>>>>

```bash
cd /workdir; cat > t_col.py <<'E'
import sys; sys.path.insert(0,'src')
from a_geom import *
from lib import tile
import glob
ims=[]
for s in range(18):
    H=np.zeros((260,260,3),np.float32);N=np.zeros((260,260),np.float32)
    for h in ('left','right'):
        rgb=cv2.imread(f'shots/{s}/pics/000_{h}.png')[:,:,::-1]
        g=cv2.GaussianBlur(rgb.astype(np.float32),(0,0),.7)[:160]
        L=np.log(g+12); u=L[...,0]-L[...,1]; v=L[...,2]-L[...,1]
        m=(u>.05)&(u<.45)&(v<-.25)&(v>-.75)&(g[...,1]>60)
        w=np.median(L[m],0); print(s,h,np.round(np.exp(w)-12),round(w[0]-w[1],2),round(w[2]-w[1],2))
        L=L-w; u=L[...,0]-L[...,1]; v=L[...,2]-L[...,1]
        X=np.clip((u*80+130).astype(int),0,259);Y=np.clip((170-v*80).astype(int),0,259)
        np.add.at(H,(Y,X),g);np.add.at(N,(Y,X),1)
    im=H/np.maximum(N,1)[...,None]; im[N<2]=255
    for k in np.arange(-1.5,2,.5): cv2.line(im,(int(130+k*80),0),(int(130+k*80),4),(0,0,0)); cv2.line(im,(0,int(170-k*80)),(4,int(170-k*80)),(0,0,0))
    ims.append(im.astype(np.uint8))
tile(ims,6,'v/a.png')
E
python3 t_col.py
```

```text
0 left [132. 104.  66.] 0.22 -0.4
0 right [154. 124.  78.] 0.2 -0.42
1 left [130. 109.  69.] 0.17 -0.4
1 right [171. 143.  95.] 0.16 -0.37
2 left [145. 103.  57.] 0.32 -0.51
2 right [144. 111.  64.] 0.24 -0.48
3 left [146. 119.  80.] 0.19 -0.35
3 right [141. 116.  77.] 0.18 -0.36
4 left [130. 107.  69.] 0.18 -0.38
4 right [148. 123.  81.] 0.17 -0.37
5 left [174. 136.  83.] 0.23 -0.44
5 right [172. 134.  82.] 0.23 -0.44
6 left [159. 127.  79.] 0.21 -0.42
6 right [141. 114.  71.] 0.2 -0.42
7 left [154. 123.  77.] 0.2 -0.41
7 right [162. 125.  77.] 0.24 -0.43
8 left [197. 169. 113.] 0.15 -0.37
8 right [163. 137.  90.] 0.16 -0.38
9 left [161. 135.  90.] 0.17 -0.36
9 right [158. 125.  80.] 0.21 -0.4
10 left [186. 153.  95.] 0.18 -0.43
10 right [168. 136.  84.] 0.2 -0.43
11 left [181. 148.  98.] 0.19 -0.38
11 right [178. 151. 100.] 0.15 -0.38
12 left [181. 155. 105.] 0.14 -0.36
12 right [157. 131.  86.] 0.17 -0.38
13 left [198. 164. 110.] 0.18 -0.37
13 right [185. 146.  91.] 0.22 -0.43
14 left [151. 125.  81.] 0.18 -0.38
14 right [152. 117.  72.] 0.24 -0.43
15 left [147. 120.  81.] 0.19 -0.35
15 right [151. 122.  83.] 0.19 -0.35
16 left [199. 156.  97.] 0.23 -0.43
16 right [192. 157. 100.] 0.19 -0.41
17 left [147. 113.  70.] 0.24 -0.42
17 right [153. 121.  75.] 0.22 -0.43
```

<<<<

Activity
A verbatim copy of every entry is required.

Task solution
```bash
cd /workdir; cat > t_col.py <<'E'
import sys; sys.path.insert(0,'src')
from a_geom import *
from lib import tile
import glob
ims=[]
for s in range(18):
    H=np.zeros((260,260,3),np.float32);N=np.zeros((260,260),np.float32)
    for h in ('left','right'):
        rgb=cv2.imread(f'shots/{s}/pics/000_{h}.png')[:,:,::-1]
        g=cv2.GaussianBlur(rgb.astype(np.float32),(0,0),.7)[:160]
        L=np.log(g+12); u=L[...,0]-L[...,1]; v=L[...,2]-L[...,1]
        m=(u>.05)&(u<.45)&(v<-.25)&(v>-.75)&(g[...,1]>60)
        w=np.median(L[m],0); print(s,h,np.round(np.exp(w)-12),round(w[0]-w[1],2),round(w[2]-w[1],2))
        L=L-w; u=L[...,0]-L[...,1]; v=L[...,2]-L[...,1]
        X=np.clip((u*80+130).astype(int),0,259);Y=np.clip((170-v*80).astype(int),0,259)
        np.add.at(H,(Y,X),g);np.add.at(N,(Y,X),1)
    im=H/np.maximum(N,1)[...,None]; im[N<2]=255
    for k in np.arange(-1.5,2,.5): cv2.line(im,(int(130+k*80),0),(int(130+k*80),4),(0,0,0)); cv2.line(im,(0,int(170-k*80)),(4,int(170-k*80)),(0,0,0))
    ims.append(im.astype(np.uint8))
tile(ims,6,'v/a.png')
E
python3 t_col.py
```

```text
0 left [132. 104.  66.] 0.22 -0.4
0 right [154. 124.  78.] 0.2 -0.42
1 left [130. 109.  69.] 0.17 -0.4
1 right [171. 143.  95.] 0.16 -0.37
2 left [145. 103.  57.] 0.32 -0.51
2 right [144. 111.  64.] 0.24 -0.48
3 left [146. 119.  80.] 0.19 -0.35
3 right [141. 116.  77.] 0.18 -0.36
4 left [130. 107.  69.] 0.18 -0.38
4 right [148. 123.  81.] 0.17 -0.37
5 left [174. 136.  83.] 0.23 -0.44
5 right [172. 134.  82.] 0.23 -0.44
6 left [159. 127.  79.] 0.21 -0.42
6 right [141. 114.  71.] 0.2 -0.42
7 left [154. 123.  77.] 0.2 -0.41
7 right [162. 125.  77.] 0.24 -0.43
8 left [197. 169. 113.] 0.15 -0.37
8 right [163. 137.  90.] 0.16 -0.38
9 left [161. 135.  90.] 0.17 -0.36
9 right [158. 125.  80.] 0.21 -0.4
10 left [186. 153.  95.] 0.18 -0.43
10 right [168. 136.  84.] 0.2 -0.43
11 left [181. 148.  98.] 0.19 -0.38
11 right [178. 151. 100.] 0.15 -0.38
12 left [181. 155. 105.] 0.14 -0.36
12 right [157. 131.  86.] 0.17 -0.38
13 left [198. 164. 110.] 0.18 -0.37
13 right [185. 146.  91.] 0.22 -0.43
14 left [151. 125.  81.] 0.18 -0.38
14 right [152. 117.  72.] 0.24 -0.43
15 left [147. 120.  81.] 0.19 -0.35
15 right [151. 122.  83.] 0.19 -0.35
16 left [199. 156.  97.] 0.23 -0.43
16 right [192. 157. 100.] 0.19 -0.41
17 left [147. 113.  70.] 0.24 -0.42
17 right [153. 121.  75.] 0.22 -0.43
```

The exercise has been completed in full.